Request: ecommerce-search-catalog-embedding-128 dataset used in ES 9.3 vs OS 3.5 vector search benchmark

Hi everyone,

I'm looking for the dataset used in the competitive benchmarking study:
"Elasticsearch 9.3 vs OpenSearch 3.5: Vector Search Performance"

Blog post: OpenSearch vs. Elasticsearch: Throughput for filtered vector search - Elasticsearch Labs
GitHub repo: competitive-benchmarking-studies/es-9.3-vs-os-3.5-vector-search at main · elastic/competitive-benchmarking-studies · GitHub

The dataset is referenced in the repo as ecommerce-search-catalog-embedding-128:

  • 20 million documents
  • 128-dimensional dense vector embeddings (cosine similarity)
  • Structured metadata fields for filtered vector search (e.g., item validity, availability)
  • Pre-computed ground truth for recall evaluation
  • Two Parquet files: data.parquet and queries.parquet

However, the datasets/ directory is excluded from the repository via .gitignore (commit message: "do not commit datasets"), and the blog post does not provide a download link or source reference.

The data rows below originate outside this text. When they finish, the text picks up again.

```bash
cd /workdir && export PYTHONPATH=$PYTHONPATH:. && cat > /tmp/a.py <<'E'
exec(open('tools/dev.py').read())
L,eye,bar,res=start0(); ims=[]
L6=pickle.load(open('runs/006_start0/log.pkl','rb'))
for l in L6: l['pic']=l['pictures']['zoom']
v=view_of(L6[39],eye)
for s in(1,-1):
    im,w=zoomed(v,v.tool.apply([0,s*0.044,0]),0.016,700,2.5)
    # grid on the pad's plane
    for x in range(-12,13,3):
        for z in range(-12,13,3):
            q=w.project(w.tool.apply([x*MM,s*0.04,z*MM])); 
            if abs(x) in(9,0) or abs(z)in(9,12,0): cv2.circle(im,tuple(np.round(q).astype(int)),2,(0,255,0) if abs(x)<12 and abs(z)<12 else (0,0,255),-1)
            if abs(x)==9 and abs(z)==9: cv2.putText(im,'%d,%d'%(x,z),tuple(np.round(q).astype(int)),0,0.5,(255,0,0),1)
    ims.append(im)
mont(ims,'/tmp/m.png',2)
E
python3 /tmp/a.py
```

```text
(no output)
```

I'd like to use this dataset to:

  1. Reproduce the benchmark results on our own infrastructure
  2. Extend the comparison to ohter vector index implementation (ES 9.3.x)

Would it be possible to share this dataset, or point me to an equivalent publicly available dataset that matches this schema? Alternatively, is there a script or tool to generate it?
Any help would be greatly appreciated. Thanks!